The problem was not, as the Bush administration fretted in those
days, that Chávez would turn South America into Cuba writ large.
That fear overlooked a geopolitical fact, which is that you can rent
political friends in this world but you cannot buy them. Chávez’s billions
in direct aid were no match for the cultural, corporate and political
influence Washington retained in the region; American dominion
would not be ended with a few years of subsidies from Caracas. The
problem was that Venezuela, believing its mirage, could not afford its
friends any more than the Soviet Union could afford its satellites in
Eastern Europe. The Gramoven nucleus was replicated throughout
Venezuela, but these cooperatives, created at great cost to PDVSA,
provided a fraction of what the country needed in the way of jobs.

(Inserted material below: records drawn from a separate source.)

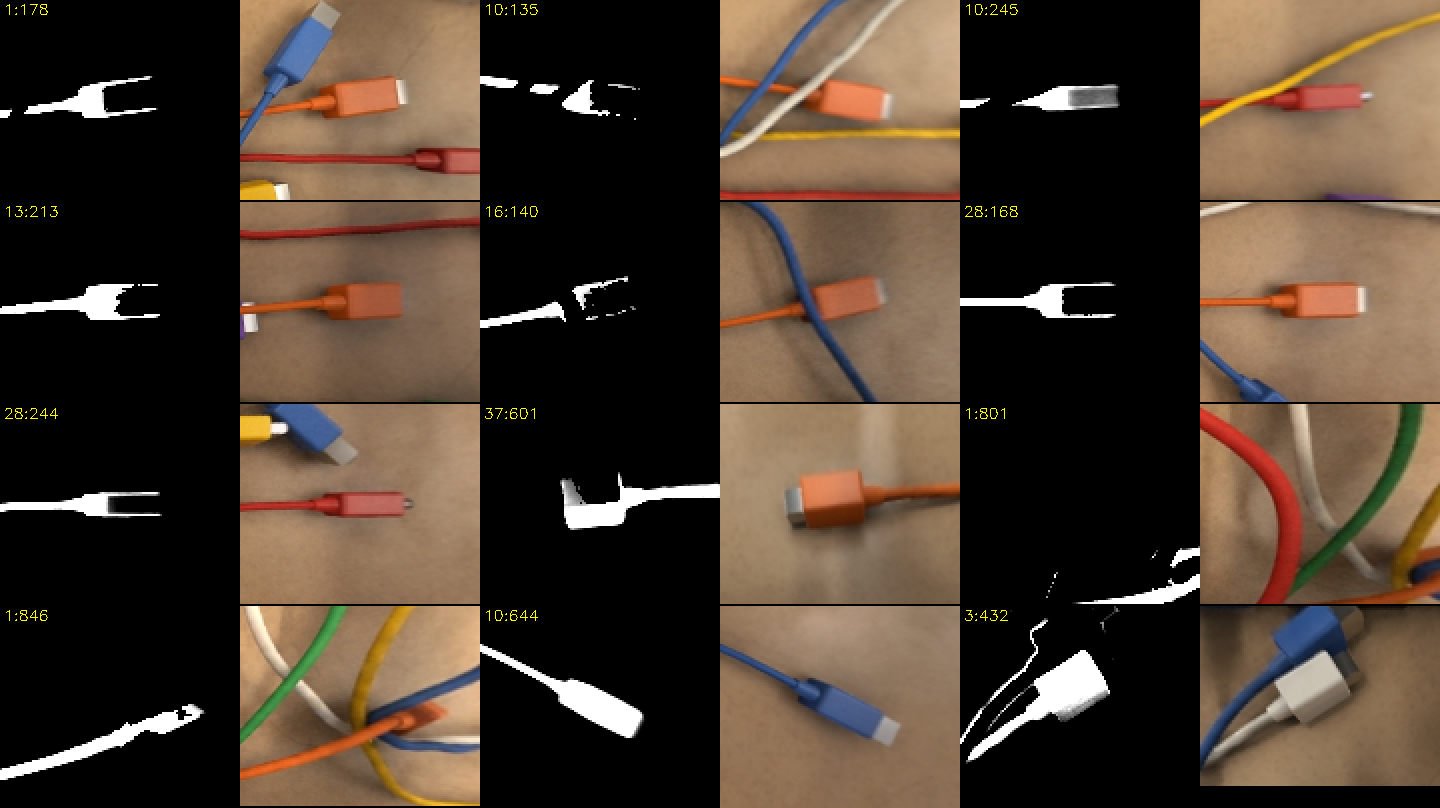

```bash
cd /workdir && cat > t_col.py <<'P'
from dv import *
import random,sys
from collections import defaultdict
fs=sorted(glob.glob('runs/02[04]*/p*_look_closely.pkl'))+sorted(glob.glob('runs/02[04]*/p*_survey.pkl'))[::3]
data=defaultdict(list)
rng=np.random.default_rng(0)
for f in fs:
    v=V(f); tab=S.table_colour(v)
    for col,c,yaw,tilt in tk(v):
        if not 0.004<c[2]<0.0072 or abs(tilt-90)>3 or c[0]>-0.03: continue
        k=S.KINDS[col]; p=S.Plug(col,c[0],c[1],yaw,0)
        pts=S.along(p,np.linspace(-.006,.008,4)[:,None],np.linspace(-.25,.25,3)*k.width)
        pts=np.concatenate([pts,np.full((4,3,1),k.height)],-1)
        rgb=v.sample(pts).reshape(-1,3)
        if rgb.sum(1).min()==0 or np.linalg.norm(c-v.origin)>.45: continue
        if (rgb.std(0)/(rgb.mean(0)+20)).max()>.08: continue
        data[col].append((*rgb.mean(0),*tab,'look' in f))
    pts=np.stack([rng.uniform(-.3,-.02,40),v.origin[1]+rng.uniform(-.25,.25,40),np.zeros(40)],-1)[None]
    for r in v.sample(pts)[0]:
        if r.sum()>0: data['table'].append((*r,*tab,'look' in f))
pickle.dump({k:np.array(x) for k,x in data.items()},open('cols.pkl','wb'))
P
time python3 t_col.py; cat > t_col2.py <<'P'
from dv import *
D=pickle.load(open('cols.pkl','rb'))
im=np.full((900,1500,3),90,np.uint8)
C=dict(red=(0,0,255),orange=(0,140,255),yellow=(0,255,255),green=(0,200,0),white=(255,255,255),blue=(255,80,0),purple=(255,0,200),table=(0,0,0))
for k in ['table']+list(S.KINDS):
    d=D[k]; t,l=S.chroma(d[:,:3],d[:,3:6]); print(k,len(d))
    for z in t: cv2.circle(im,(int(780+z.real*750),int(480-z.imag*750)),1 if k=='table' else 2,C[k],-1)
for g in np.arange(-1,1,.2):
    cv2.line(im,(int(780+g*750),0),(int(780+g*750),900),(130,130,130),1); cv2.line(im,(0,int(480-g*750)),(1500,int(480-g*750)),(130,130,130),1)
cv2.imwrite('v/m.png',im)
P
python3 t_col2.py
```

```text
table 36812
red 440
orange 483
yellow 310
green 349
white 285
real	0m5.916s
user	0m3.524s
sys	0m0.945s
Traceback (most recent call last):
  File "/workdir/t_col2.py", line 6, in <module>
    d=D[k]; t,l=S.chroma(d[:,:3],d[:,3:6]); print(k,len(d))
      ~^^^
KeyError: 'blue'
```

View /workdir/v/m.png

Caracas was drowning in the usual mix of oil and unemployment. A
core feature of the resource curse, as we’ve seen, is that although the oil
industry dominates an economy, it creates few jobs. High-tech refineries
can cost billions of dollars to construct, but once they’re up and
running, perhaps a few hundred workers are needed to monitor them.

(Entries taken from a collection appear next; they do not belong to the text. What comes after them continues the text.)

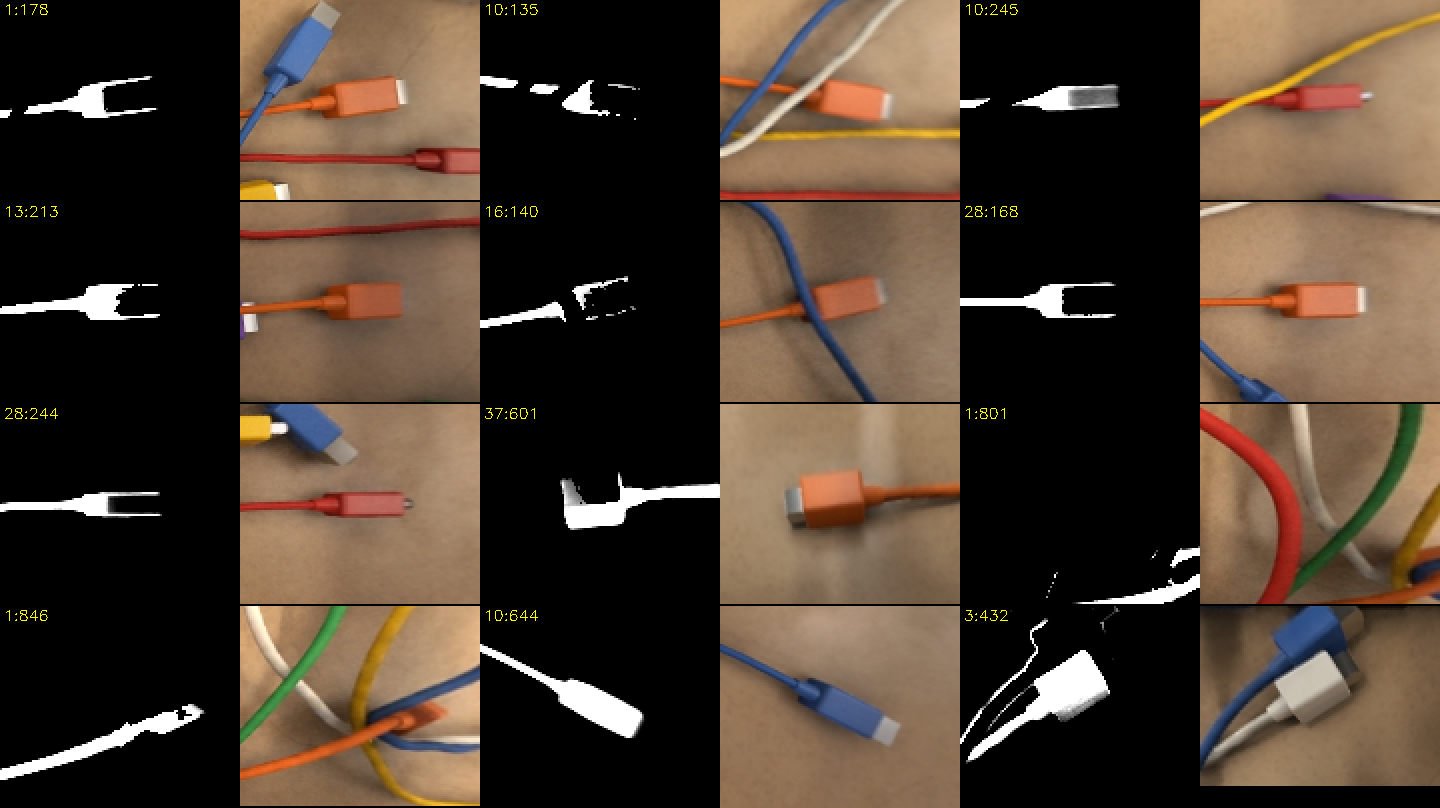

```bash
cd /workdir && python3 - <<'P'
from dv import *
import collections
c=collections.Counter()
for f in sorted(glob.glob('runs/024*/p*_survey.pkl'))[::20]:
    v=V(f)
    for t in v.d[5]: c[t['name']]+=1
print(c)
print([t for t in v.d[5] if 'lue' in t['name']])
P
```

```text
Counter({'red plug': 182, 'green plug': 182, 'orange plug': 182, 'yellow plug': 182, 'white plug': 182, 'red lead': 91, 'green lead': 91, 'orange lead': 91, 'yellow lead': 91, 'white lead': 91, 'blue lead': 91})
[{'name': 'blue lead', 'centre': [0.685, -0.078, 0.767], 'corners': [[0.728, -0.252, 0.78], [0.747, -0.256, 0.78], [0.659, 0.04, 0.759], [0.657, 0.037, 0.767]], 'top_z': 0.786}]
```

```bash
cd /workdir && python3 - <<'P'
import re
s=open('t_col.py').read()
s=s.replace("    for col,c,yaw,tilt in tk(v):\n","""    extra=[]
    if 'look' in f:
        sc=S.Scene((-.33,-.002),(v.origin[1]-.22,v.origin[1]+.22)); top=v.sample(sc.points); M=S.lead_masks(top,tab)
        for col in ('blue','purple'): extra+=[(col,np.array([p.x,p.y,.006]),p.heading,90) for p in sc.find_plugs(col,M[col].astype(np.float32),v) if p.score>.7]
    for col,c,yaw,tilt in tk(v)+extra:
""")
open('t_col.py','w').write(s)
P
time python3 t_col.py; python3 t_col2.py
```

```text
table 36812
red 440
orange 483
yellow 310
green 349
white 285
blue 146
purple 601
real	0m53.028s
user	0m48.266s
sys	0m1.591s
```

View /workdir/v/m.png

If you have as much oil per capita as Kuwait, you don’t need to worry
about real jobs—you can subsidize a life of indolence for everyone in
your kingdom. But Venezuela did not have enough oil for that, and the
upshot was that its unemployment rate was well into the double digits
even during the (relatively) good times. Caracas had a booming business
in luxury cars and the highest rate of gun violence in the world for
cities not at war. The capital’s infrastructure, ignored during decades of
economic doldrums, continued to be ignored during the boom. A
highway to the airport had to be rerouted for months due to a bridge
that was in danger of collapsing; what had been an hour-long commute
to the airport required three to four hours over a zigzag of back roads.

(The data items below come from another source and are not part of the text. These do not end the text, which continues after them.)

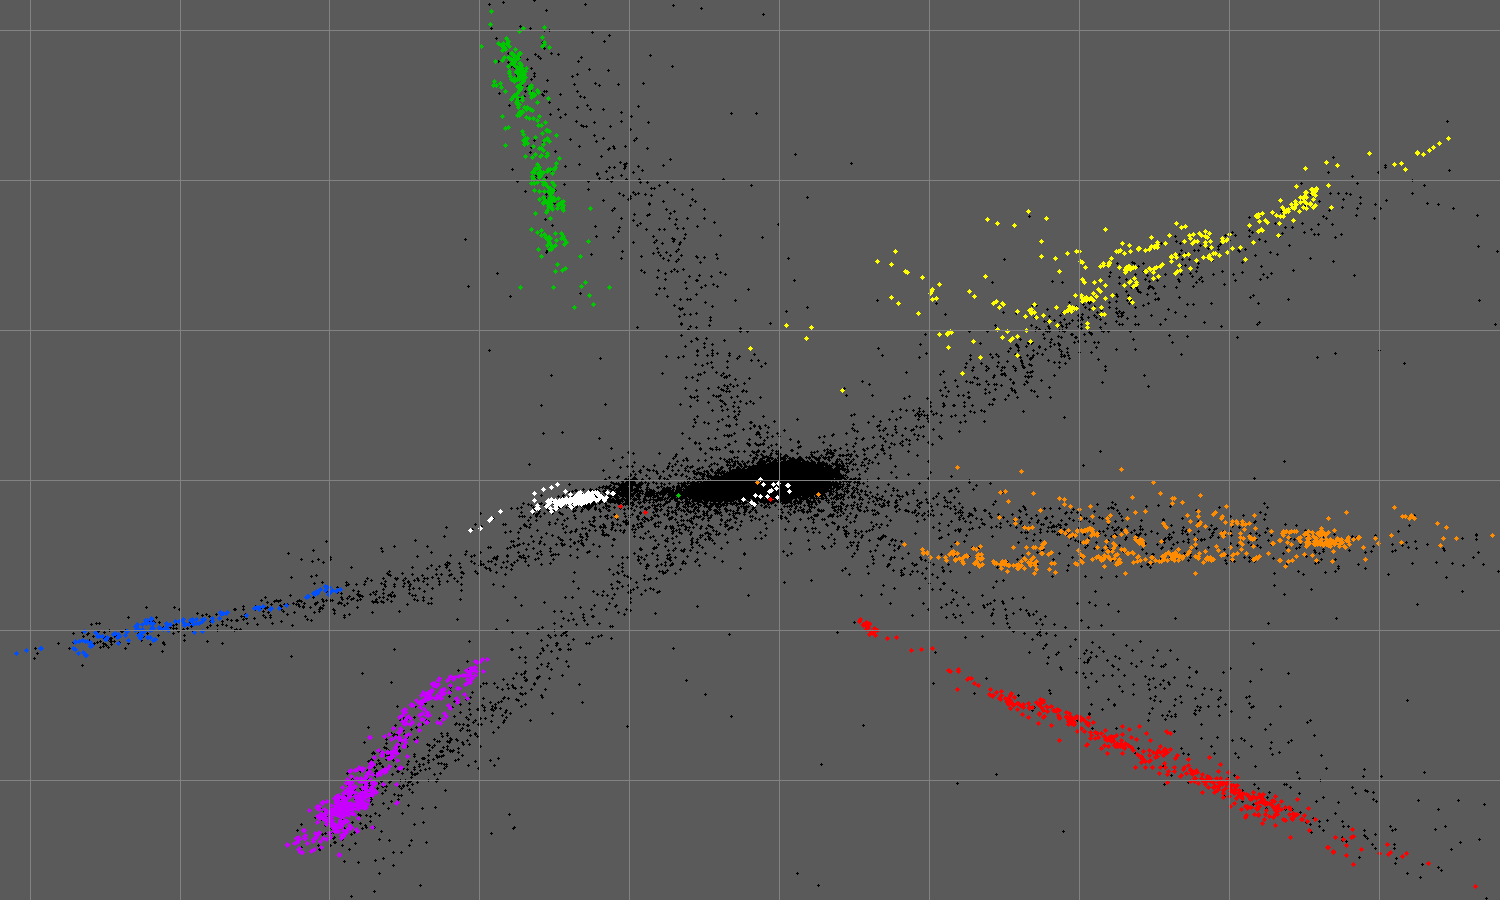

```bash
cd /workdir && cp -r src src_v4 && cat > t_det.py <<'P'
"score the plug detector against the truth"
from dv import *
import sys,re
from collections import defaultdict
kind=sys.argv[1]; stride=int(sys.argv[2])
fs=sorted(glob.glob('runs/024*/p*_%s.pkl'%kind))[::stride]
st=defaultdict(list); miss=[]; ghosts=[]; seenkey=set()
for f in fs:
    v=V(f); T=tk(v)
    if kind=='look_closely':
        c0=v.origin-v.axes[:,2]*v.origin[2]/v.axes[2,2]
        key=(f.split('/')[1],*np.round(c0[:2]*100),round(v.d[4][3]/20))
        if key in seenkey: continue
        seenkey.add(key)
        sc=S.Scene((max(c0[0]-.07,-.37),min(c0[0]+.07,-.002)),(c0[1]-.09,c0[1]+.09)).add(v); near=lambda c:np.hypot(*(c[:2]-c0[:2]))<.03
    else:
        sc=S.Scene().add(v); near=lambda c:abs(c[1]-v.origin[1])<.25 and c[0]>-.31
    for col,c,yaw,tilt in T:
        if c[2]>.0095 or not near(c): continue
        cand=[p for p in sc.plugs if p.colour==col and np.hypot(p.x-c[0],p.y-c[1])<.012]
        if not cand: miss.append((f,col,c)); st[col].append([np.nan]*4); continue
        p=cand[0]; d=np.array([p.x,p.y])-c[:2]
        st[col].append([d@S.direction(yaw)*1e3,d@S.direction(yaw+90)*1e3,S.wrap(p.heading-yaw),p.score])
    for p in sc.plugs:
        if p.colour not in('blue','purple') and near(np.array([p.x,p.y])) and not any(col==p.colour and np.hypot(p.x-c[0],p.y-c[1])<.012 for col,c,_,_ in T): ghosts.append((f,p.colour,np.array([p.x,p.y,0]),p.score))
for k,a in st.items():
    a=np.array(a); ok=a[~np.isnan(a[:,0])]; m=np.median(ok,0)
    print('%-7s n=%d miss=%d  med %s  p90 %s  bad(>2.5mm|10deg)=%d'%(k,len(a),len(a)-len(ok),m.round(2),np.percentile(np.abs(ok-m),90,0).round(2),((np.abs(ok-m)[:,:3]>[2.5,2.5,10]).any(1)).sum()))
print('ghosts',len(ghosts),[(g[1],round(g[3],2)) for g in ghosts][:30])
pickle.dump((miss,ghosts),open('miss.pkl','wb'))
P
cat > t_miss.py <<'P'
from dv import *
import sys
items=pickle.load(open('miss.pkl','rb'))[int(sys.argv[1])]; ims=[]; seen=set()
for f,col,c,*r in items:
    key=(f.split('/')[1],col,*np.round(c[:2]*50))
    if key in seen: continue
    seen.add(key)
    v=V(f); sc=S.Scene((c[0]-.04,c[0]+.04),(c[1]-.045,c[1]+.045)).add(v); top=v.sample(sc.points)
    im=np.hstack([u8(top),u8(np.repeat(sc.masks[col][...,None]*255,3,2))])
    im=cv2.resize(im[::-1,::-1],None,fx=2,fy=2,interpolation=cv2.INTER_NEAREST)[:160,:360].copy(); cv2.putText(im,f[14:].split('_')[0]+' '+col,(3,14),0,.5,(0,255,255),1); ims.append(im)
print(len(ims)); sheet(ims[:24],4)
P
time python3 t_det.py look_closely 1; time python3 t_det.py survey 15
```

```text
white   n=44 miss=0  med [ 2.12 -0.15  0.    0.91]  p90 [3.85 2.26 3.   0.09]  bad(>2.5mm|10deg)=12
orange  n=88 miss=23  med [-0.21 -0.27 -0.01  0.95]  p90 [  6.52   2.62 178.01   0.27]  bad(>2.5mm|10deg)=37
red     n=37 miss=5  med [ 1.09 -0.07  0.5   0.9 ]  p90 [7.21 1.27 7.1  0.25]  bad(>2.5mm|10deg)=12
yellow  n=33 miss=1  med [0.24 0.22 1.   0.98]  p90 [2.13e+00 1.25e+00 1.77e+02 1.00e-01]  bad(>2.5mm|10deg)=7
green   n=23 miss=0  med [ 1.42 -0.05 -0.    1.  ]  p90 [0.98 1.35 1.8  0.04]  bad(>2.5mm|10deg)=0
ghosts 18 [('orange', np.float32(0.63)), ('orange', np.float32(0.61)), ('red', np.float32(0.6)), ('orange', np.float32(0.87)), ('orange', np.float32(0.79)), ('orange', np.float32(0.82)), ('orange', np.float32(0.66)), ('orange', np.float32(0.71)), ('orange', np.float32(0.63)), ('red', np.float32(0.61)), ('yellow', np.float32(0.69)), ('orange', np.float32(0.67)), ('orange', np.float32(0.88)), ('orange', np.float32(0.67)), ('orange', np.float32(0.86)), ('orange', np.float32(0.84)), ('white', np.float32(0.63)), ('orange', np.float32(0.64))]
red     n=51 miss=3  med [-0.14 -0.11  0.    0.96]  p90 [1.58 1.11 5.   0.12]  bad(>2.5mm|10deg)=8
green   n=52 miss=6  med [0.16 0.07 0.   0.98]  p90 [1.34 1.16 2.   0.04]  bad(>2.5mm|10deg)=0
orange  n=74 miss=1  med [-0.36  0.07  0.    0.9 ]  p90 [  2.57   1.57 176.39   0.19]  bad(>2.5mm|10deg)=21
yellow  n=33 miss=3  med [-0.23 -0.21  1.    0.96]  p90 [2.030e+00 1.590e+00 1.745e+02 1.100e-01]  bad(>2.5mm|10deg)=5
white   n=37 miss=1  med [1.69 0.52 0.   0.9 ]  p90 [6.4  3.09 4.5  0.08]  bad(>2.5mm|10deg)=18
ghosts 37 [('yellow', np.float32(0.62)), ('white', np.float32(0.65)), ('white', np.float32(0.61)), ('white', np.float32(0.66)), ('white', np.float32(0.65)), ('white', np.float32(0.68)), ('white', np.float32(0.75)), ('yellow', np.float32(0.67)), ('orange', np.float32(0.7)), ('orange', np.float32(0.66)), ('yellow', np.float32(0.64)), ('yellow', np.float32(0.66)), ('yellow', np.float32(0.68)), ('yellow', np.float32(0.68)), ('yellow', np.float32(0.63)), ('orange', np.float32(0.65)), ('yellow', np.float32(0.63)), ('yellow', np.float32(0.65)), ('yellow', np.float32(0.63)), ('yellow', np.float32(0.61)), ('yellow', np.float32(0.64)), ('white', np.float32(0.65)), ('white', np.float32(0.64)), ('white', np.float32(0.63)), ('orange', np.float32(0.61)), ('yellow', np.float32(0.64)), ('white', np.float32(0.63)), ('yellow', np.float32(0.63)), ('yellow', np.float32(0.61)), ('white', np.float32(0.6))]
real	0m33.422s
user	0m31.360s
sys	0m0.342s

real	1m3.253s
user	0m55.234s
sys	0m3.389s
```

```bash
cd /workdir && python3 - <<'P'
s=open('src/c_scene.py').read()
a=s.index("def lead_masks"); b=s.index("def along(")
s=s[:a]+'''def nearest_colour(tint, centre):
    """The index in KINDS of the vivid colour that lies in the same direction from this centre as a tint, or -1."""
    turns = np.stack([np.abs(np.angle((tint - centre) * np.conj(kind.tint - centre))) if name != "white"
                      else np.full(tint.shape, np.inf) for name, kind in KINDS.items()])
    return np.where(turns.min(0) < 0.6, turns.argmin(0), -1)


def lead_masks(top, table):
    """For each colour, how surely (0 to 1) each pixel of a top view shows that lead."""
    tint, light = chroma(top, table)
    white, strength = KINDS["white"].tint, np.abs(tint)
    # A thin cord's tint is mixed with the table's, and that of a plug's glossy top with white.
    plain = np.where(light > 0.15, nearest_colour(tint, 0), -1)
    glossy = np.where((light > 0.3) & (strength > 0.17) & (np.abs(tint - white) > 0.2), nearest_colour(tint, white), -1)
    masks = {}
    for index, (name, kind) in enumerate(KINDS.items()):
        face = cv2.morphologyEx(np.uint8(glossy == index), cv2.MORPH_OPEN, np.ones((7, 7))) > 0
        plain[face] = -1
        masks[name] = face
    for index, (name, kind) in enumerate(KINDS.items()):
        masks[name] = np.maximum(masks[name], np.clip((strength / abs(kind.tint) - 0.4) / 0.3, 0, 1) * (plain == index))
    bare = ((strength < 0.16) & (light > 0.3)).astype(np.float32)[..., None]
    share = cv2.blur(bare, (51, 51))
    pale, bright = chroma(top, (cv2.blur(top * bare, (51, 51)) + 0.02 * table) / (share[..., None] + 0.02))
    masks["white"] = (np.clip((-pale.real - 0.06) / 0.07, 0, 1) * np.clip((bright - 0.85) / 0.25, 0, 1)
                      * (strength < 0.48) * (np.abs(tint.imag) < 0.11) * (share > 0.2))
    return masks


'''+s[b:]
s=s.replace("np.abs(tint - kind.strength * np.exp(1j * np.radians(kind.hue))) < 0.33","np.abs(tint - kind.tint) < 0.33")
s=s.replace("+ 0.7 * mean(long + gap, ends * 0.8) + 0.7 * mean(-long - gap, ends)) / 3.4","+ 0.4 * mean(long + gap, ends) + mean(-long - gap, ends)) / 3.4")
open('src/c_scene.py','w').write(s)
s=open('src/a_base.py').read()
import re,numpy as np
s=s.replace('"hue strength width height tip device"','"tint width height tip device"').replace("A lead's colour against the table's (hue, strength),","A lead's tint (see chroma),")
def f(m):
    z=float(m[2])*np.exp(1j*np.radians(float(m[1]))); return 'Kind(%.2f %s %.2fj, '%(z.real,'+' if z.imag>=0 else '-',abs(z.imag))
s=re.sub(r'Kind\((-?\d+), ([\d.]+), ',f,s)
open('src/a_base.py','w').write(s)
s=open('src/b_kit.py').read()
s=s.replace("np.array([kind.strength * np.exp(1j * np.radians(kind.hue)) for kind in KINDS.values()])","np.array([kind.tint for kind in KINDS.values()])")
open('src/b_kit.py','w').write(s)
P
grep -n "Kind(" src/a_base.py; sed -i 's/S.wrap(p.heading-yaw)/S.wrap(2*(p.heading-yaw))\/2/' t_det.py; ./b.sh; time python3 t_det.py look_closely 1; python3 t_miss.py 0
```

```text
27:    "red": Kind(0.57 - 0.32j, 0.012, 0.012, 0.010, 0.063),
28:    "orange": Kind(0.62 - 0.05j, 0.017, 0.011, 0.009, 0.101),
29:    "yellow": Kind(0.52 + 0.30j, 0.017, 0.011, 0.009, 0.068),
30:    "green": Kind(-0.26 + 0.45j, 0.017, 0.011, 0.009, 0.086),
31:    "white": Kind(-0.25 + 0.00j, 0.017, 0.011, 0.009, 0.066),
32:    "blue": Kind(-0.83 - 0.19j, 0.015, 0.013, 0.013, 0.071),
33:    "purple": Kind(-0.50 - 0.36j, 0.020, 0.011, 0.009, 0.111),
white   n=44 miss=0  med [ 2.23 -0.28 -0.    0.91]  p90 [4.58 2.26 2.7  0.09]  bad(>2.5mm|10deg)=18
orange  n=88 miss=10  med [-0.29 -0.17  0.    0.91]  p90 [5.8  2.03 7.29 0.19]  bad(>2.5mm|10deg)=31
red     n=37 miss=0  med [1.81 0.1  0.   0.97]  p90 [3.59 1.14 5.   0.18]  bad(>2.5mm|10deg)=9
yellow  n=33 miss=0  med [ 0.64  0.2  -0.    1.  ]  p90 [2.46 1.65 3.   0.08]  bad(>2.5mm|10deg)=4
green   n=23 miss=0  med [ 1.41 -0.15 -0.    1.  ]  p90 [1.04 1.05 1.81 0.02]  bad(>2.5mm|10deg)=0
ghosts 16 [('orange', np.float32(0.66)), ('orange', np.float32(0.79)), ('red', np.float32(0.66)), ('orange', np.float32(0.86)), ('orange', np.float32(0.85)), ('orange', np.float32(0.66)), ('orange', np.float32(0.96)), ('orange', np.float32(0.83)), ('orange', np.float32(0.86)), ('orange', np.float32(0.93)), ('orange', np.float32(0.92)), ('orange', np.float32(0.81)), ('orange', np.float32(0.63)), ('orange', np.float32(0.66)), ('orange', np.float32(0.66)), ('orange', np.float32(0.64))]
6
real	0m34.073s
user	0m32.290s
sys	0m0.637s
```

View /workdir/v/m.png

Chávez was not deterred. He was a true believer in a new economic
order that captivated, for a while at least, most Venezuelans. To understand
why, I turned on my television.

***

The day I watched Aló Presidente, Chávez was, as usual, a mix of Bill
Clinton and Oprah Winfrey. He sat at a desk under a large outdoor
tent, dressed in a short-sleeved shirt, talking and joking with an audience
of several hundred people who fanned themselves to stay cool in
the muggy shade. With a microphone in hand, he walked among the
crowd and asked people about their lives, hugging and kissing whoever
praised his government, as all did. When he encountered a Cuban doctor—
thousands of them provide free medical care in Venezuela in
exchange for free oil to Cuba—he waved at the camera and shouted,
“Hello, Fidel!”
The show went on for hours, with Chávez extolling his Bolivarian
revolution. Bolívar is something of a fetish object for Chávez, who has
said he often talks to the great liberator, who has been dead for more
than a century. Occasionally, Chávez leaves an empty seat at a table, so
that the liberator’s spirit has a place to sit. Chávez has changed the
country’s name to the Bolivarian Republic of Venezuela, and this
episode of Aló Presidente was broadcast from a PDVSA facility that had
been turned into a Bolivarian university, at which admission was open
to all who applied. Chávez has also set up Bolivarian circles, local
groups with millions of adherents working on behalf of his policies
and, crucially, his election campaigns.
“We are not going to rest our bodies or souls until we get rid of the
chains around our homeland,” he said during the show. “We offer an
alternative to those who want a better road, the Bolivarian path. We
don’t need money from Washington or the IMF. We are not subordinate
to their will. We can do it with oil money.”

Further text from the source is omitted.